The first call (1267), on October 8, "nominated Khandalyce as possibly being the little girl in the suitcase".
http://www.abc.net.au/news/2015-10-...ed-breakthrough-in-suitcase-girl-case/6873196
Only days before 2 October this article published which included pictures of the clothing of both
presumably unknown victims.
http://www.smh.com.au/nsw/little-gi...tim-of-wynarkas-homicide-20150923-gjt1ah.html
South Australian-based detectives believe the girl found in Wynarka was killed between 2007 and 2009 before she was put in the suitcase and dumped on the side of Karoonda Highway....
The case has similarities to the discovery of a girl's skeleton in NSW's Belanglo State Forest in 2010.....
Detectives have gone back to the Commonwealth agencies and asked them to widen the search criteria.
These names
will be cross-referenced against state records and some will be eliminated from the investigation quickly. Door knocking will be the last resort, police don't want to cause unnecessary panic.
Inspector Hutchins said
immunity from prosecution could be on the table for those not directly involved in murder of the Wynarka child.

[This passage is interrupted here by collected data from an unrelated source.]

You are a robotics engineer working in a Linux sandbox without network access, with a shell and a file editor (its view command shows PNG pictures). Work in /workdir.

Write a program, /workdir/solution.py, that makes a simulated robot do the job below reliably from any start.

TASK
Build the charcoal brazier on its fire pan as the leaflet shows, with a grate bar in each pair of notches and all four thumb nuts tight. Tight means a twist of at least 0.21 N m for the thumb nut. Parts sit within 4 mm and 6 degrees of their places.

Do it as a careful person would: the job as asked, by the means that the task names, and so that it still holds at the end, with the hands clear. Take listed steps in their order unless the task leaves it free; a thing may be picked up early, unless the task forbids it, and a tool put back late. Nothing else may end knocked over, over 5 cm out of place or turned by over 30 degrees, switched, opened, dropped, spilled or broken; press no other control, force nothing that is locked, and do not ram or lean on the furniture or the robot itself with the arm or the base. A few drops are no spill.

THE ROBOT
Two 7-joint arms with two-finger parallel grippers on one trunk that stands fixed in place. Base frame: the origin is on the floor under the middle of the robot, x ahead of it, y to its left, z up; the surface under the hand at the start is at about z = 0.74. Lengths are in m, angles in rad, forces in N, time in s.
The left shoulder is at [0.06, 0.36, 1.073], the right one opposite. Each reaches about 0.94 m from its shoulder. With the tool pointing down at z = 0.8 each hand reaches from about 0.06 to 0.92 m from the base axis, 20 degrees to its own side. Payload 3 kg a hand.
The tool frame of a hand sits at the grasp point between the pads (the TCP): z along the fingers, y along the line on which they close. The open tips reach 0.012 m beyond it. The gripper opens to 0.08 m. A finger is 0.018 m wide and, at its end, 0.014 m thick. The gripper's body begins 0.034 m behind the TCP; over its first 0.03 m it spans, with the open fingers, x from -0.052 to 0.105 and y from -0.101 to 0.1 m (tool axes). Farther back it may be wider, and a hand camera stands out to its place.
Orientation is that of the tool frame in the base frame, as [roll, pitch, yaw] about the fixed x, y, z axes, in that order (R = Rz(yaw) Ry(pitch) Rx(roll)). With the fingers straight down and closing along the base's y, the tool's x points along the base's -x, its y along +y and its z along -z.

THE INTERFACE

"If you're on the periphery of this crime, come to us before we come to you," he said. "There is things we can offer, like immunity."
Until someone's conscience prompts them to come forward, both the girl in the suitcase and the girl in Belanglo State Forest will remain nameless.
Police have been down many avenues to identify this girl, including those never explored by NSW homicide investigators before........
The females teeth show signs of dental work typical of Western dentistry and commonly carried out in Australia, but so far weve been unable to match them with dental records, he said.
If we receive information to point us in the direction of who she might be,
we would be in a position to confirm her identity through dental records.
http://www.news.com.au/national/pol...glo-state-forest/story-e6frfkvr-1226212134175
He said it was a "miracle" that police were able to find "ante-mortem" samples, or blood samples collected from both mother and daughter at birth and stored in medical record systems.
"That allows you to positively identify one set of remains to a person whose DNA was collected before they were killed," professor Austin said.
"We now move onto a different phase [in] the investigation
where we will look at the clothing in the suitcase and the suitcase itself to see if there is some DNA profiles there that might prove useful for the police in their investigation," he said......
"We may get a result, it is certainly not guaranteed."
http://www.abc.net.au/news/2015-10-22/forensic-team-searches-wynarka-suitcase-for-dna/6874714
Reading the 2 October article in hindsight I do think LE had made the link.